Ama 25 yıl önce kanser ilacı bulan Dr. Ziya Özel’in başına gelenleri hatırlayanınız var mı bilmiyorum. Dr. Ziya Özel bulduğu kanser ilacını anlatmasına bile fırsat verilmeden maalesef “ ŞARLATAN” ilan edildi. Meslek itibarı horlandı. En nihayet çok sevdiği ülkesini terk ederek Amerika’ya yerleşti. “Anvirzel' adlı ilacını patentini Amerika’da tescil ettirmek zorunda kaldı.

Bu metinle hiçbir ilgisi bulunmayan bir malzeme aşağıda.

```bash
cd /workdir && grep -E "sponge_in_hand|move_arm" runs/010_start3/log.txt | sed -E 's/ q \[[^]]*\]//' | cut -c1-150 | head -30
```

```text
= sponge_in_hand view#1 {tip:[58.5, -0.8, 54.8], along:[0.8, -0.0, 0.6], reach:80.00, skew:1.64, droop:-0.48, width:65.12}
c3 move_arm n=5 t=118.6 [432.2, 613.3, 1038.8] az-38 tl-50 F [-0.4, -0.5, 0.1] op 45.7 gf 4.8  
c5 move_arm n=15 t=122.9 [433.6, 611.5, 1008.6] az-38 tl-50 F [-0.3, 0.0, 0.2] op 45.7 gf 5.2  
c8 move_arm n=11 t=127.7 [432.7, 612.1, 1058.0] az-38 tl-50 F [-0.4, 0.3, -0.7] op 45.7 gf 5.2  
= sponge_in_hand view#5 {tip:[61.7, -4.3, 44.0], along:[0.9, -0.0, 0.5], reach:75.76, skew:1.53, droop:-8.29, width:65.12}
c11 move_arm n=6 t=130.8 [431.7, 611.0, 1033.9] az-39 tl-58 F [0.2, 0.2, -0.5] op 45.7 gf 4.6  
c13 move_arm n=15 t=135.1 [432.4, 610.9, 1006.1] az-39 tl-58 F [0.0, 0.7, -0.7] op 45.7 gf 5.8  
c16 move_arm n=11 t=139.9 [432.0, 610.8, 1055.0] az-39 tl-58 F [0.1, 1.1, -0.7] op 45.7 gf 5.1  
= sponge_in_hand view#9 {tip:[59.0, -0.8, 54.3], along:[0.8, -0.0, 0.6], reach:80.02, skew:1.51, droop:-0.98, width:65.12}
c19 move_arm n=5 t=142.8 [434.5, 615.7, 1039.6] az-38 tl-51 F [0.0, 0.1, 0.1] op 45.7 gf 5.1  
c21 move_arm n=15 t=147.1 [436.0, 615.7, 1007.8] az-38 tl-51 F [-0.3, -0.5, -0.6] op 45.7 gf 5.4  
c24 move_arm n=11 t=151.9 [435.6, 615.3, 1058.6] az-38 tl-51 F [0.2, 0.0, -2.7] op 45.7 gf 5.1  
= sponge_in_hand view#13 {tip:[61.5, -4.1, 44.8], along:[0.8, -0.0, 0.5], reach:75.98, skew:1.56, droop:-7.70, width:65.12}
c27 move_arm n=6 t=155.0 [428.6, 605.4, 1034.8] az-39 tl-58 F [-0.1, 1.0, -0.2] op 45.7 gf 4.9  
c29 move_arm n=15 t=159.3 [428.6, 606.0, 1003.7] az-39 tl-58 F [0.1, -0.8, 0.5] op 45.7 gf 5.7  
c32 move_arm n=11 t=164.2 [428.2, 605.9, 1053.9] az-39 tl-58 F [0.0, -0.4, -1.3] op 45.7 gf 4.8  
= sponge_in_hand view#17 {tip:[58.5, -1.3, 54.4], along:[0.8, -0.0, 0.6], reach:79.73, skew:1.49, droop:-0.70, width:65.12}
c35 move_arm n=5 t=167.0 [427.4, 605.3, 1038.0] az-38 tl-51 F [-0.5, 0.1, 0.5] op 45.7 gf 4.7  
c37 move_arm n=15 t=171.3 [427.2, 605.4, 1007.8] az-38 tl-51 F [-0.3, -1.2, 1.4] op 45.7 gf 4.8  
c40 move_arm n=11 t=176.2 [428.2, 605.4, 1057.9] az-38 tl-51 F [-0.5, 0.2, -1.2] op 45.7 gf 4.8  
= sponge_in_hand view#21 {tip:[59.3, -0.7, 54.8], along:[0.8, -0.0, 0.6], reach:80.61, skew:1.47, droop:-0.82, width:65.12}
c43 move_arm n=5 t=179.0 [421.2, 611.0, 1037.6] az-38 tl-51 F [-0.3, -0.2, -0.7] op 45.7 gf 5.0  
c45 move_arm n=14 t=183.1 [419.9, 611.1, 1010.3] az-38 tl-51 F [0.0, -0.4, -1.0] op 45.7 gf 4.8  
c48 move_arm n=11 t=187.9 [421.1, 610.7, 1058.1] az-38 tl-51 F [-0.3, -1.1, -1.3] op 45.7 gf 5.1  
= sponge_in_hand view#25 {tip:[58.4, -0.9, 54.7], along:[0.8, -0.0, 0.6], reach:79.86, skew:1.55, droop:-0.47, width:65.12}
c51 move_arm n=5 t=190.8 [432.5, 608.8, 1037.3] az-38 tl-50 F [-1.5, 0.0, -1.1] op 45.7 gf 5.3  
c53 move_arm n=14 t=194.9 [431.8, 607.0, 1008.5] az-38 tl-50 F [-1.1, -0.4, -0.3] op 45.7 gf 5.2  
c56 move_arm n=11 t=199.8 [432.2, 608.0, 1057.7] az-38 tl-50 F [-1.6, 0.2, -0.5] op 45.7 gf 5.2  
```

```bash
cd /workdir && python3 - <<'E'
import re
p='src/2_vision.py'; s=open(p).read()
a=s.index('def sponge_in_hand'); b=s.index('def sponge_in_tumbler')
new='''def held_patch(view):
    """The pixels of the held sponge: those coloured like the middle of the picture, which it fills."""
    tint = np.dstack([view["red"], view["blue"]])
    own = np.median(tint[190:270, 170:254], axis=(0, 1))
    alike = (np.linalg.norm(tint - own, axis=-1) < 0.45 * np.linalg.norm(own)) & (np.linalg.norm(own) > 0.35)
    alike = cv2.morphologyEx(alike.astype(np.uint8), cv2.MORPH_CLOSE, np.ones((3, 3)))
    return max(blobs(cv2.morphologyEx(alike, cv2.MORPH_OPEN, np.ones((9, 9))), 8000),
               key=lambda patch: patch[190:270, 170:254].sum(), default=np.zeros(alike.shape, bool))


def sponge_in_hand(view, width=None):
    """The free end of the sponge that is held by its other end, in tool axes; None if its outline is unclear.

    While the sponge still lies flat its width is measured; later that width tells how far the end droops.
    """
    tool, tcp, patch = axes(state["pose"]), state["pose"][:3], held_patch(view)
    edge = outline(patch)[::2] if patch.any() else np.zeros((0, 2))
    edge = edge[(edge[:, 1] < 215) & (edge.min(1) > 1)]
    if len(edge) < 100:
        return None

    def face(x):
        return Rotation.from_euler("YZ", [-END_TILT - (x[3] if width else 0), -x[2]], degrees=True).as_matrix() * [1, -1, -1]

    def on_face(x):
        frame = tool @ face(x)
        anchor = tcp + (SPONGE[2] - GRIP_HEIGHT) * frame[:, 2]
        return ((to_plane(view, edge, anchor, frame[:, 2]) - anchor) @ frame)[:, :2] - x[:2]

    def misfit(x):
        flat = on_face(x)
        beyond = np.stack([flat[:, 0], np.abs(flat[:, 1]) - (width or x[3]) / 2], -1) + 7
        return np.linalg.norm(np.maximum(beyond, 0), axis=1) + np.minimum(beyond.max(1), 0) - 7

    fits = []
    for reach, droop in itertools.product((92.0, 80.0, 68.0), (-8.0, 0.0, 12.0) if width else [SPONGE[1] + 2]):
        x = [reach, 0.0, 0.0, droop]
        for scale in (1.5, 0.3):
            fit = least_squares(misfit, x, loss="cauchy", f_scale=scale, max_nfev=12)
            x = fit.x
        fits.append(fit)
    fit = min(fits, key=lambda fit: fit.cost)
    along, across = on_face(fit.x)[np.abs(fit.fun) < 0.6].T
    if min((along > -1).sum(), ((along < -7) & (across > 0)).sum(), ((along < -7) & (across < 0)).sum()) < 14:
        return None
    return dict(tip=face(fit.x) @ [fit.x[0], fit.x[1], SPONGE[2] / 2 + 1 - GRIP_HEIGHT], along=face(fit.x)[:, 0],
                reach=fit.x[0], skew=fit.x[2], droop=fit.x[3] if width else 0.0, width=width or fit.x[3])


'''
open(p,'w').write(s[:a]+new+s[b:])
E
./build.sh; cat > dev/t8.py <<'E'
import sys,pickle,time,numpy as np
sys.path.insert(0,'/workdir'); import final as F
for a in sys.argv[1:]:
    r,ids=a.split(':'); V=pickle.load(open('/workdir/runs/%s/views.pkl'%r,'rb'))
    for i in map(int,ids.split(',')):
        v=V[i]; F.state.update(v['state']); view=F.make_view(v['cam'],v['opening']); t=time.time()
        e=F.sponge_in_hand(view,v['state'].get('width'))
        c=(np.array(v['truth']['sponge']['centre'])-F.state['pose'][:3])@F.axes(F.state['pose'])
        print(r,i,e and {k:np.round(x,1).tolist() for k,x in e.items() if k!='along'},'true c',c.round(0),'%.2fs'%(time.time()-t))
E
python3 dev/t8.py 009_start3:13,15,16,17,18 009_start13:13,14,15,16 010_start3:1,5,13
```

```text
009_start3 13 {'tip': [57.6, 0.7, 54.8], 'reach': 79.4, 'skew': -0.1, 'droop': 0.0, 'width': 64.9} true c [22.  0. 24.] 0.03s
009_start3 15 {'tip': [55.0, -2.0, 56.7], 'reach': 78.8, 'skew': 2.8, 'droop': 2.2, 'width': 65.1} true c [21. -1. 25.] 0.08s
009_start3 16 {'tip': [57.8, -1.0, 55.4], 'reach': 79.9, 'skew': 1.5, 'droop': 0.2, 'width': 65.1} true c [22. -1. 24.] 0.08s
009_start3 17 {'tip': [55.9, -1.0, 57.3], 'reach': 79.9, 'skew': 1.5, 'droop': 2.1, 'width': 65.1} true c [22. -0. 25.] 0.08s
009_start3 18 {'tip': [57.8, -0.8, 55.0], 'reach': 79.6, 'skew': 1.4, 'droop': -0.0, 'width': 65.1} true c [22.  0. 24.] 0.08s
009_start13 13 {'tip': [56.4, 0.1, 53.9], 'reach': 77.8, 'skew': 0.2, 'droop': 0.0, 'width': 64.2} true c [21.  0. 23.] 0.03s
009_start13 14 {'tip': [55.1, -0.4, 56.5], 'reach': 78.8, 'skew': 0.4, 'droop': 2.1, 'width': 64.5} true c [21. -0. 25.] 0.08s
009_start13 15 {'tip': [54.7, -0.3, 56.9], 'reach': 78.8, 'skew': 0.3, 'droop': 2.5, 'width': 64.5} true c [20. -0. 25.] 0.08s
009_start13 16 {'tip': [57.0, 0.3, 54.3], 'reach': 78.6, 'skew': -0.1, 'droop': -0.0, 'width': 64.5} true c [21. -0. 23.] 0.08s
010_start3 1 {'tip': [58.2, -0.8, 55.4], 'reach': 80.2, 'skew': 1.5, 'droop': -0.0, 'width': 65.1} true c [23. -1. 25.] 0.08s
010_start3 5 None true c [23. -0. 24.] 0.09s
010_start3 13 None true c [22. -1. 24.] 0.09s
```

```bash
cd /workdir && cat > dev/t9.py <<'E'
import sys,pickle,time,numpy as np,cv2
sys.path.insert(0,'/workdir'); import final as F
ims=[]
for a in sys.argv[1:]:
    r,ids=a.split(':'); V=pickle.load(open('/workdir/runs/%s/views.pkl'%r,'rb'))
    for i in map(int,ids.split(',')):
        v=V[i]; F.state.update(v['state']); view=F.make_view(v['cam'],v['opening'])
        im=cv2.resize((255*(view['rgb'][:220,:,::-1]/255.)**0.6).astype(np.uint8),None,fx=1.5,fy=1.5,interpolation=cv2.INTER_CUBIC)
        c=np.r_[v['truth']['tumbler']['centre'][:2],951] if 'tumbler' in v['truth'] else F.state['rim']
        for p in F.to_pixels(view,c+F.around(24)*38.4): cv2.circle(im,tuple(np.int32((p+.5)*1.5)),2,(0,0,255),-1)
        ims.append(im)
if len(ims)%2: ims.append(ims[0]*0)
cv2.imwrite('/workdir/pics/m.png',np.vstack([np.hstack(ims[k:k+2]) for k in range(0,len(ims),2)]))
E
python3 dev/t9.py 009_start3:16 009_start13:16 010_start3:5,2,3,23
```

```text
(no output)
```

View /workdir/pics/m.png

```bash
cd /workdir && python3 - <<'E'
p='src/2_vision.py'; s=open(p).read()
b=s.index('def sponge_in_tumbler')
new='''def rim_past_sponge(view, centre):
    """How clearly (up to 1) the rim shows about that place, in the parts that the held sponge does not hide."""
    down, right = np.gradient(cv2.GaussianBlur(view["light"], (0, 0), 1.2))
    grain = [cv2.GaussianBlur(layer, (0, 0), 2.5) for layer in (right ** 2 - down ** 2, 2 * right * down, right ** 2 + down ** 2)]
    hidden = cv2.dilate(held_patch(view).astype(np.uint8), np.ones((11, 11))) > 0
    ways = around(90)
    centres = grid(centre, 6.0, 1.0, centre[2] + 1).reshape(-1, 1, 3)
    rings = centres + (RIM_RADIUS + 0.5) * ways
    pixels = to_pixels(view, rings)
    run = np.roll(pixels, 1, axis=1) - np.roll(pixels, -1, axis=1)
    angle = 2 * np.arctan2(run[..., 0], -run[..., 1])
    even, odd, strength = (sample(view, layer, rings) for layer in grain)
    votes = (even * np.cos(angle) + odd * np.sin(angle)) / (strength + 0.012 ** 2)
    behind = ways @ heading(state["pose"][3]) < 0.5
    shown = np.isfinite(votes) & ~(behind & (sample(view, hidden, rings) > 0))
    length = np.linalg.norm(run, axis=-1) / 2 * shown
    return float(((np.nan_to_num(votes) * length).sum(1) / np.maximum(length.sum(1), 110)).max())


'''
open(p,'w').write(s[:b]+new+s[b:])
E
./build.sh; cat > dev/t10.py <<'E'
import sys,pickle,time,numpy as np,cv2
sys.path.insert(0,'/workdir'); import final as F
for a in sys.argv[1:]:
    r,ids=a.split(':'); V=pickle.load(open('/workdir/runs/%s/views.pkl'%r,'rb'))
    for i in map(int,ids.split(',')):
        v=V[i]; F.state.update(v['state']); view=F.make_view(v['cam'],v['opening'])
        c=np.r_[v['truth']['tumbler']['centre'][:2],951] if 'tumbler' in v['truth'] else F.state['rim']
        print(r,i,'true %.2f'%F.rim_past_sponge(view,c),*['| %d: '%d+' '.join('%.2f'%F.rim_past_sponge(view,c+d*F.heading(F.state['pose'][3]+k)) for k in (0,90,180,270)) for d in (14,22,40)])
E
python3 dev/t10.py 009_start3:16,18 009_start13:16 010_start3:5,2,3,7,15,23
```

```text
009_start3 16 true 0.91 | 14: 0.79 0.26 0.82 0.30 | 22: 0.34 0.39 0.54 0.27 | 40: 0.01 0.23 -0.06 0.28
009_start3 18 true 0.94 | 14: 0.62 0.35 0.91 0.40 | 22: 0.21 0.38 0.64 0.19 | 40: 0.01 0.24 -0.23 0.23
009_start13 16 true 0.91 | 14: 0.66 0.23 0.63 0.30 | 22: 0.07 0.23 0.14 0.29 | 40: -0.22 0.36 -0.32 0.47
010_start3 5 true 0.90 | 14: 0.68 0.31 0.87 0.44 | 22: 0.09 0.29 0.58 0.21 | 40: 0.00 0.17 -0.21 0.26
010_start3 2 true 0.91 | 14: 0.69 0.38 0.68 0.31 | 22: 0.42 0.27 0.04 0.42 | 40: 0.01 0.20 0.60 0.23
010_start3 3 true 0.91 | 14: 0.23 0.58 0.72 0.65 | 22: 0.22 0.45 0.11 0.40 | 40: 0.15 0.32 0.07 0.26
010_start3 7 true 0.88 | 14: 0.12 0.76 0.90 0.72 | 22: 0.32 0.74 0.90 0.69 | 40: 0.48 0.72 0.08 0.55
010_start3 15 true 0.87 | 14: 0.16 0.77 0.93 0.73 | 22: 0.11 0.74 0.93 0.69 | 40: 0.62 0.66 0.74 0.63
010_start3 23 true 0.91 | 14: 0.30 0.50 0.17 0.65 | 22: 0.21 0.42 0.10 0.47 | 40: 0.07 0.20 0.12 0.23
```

Maalesef batıda orta çağda batıda ilim adamlarının başına ne geldiyse uzaycı Ömer Hayyam,, Matematikci Biruni,, fizikçi Heysen, Sina, Kindi gibi ilim adamlarının başına gelenler de aynı. Dün olduğu gibi bugün de ilim adamlarının önüne çıkan en büyük engel, yine bilgisiz bürokrasiden gelmektedir. İçel’in Kürkçü köyünden köylü çocuğu Dr. Ziya ÖZEL ’i Amerika’ya kaçıran esnaf, çoban, çiftçi değil maalesef ve maalesef kendi ülkesinin yetkilileridir.